Ingredients

Serves 40 - 60 dumplings


500g pork mince
2 tbsp coriander, finely chopped (including well cleaned roots)
3cm ginger, grated
2 cloves garlic, very finely chopped
5 mushrooms, finely chopped (I like shitake, but normal buttons work just
as well)
1 tsp sesame oil
2 tsp light soy sauce
2 tsp shao hsing wine (or dry sherry or mirin)
1 tsp oyster sauce
½ tsp white pepper
½ cup water chestnuts, very finely chopped (optional)
40-60 wonton wrappers

Method

Combine all ingredients (except wrappers) and using your hands, mix well. The better you combine at this stage, the better the texture of the dumpling will be.

Separate wonton wrappers and put a tsp of the filling in the middle of each wrapper.  You can make them as small or big as you like.

Brush each side with a little cornflour and water, and fold into a triangle. You can trim the edges with a scone cutter to make them round, or twist them into regular wonton shapes – the choice is yours.

The wontons can now be frozen or cooked immediately.

If freezing, put them in a single layer on a tray until frozen.  When hard, put them into a freezer bag.  This way you can pull as many or as few as you like from the freezer.

If cooking, line a steamer with non-stick baking paper and space the wontons evenly (without touching).  Place over simmering water for 10-15 minutes.

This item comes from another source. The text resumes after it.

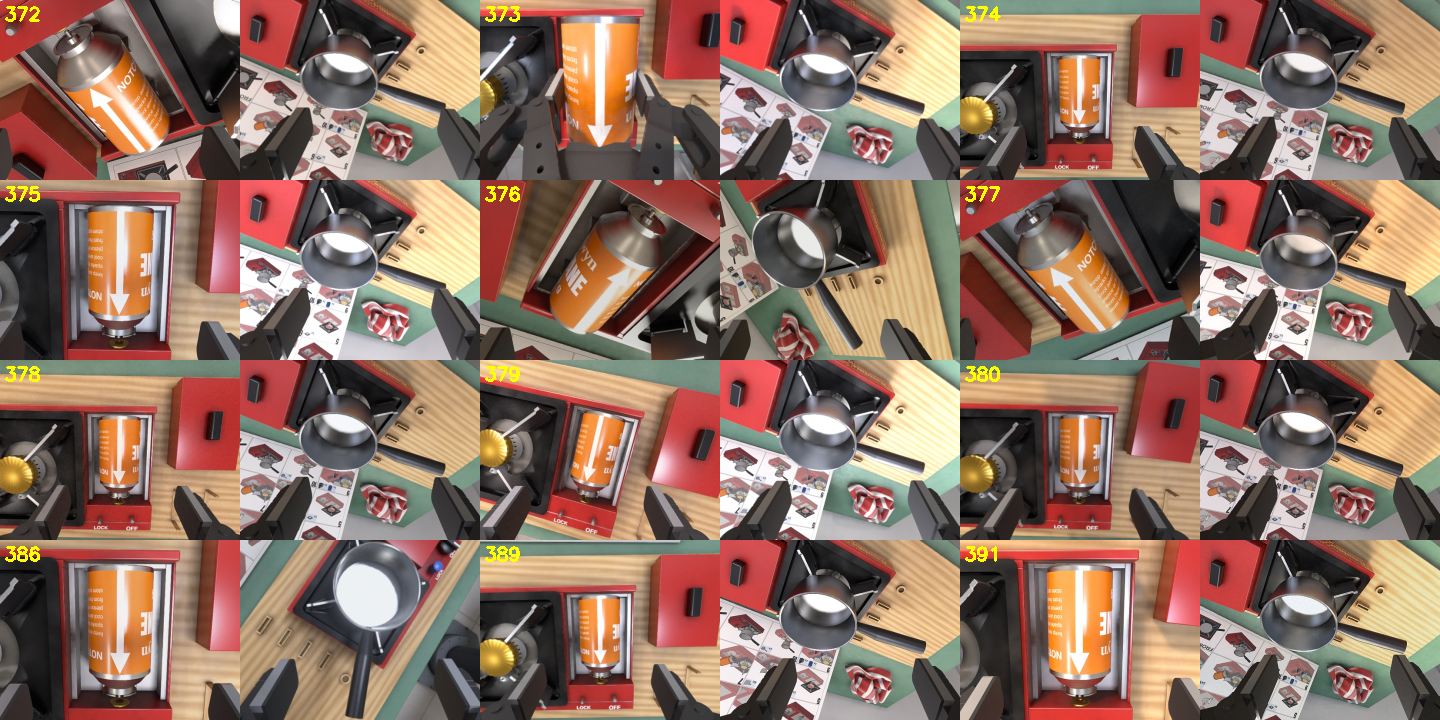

Alternatively, you can use them in a stock - flavour any basic stock with loads of extra ginger, garlic and coriander.  Simmer for about 20 minutes, then strain.  Add wontons to the simmering stock and cook for 4-6 minutes.

Garnish with coriander, sliced chilli, spring onions and bean shoots.  Add noodles as well for a more substantial meal.

Notes
You could use chicken mince instead of pork, or a mixture of pork, chicken and prawn.  I like to add the water chestnuts as it bulks up the mix, adds flavour and great texture.  You could add more mushrooms to make the mixture  go even further.  I think if you are making them it's just as easy to make lots extra and freeze them.

I like the dumplings steamed, with some rice and bok choy and a drizzle of soy and chilli oil.  It takes as much time as it takes to cook the rice if they are in the freezer and it's a substantial and easy meal.